Adelina "Nina" Otero-Warren: A Spanish-American Cultural Broker.
by ANN M. MASSMANN
"What is in a name?" This is the oft-quoted question from Shakespeare's tragic clash of two family cultures, Romeo and Juliet. For Adelina "Nina" Otero-Warren the answer to that query might possibly be a transforming identity at the intersection of cultures in early twentieth-century New Mexico. It is telling that throughout her energetic and ambitious life, she utilized her various names as needed. In 1881, Maria Adelina Isabel Emilia Luna Otero was born into two of New Mexico's older Spanish colonial families. As a child, she was Adelina Otero, keeping her father's name while growing up in the mixed Luna-Bergere household in Los Lunas. As an adult, she became known as "Nina" to family and friends in their new home in Santa Fe. At the age of twenty-six, she married and became "Mrs. Otero-Warren," a name she kept for life, even though she quickly divorced. In the late 1910s to 1920s, she was "Adelina Otero-Warren" as Chair of the Board of Public Health and "Nina Otero-Warren" as Superintendent of Santa Fe county schools. In 1931, she was Adelina Otero as the author of an article in Survey Graphic, and Nina Otero when she published Old Spain in Our Southwest in 1936.
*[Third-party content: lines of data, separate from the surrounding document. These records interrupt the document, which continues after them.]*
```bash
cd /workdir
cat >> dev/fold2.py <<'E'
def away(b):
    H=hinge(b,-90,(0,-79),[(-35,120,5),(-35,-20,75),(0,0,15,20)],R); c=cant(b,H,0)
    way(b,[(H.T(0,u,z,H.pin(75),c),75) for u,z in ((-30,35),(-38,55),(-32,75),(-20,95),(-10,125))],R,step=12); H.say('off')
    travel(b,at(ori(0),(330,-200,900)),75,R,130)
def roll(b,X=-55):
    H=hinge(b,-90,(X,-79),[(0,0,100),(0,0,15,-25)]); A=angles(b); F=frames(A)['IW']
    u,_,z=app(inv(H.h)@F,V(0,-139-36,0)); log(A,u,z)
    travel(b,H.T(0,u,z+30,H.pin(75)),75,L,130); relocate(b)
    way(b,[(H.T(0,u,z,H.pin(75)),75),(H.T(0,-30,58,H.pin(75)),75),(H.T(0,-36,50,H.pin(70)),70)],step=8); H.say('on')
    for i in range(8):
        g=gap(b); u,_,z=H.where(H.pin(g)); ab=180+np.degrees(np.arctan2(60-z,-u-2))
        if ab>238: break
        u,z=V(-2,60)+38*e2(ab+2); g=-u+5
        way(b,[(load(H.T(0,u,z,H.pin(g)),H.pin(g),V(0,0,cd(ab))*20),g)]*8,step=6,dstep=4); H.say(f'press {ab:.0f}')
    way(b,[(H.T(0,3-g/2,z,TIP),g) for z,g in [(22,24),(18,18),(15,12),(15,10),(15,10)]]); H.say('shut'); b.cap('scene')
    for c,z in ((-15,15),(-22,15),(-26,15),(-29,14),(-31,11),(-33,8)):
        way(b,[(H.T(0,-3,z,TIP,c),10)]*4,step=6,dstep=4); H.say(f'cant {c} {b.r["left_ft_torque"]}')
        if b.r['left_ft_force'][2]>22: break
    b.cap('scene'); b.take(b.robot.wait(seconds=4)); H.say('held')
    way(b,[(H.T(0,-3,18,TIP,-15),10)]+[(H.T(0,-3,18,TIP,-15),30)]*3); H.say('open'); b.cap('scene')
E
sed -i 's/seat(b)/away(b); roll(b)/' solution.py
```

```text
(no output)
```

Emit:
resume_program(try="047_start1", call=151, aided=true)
These shifts in her named identity are crucial for understanding the life and career of this woman who came to be seen as the epitome of the early twentieth-century cultural broker in New Mexico. Throughout her long life, she moved between and negotiated compromises with the Hispano, Anglo, and American Indian worlds. She was one for whom multiple levels of identity were not only possible, but practical, for they allowed her to identify herself to both the Spanish-American and Anglo American worlds in which she moved. As the multiple use of names suggests, to be a cultural broker or intermediary is to live sometimes in one world and sometimes in another, but often never fully in either.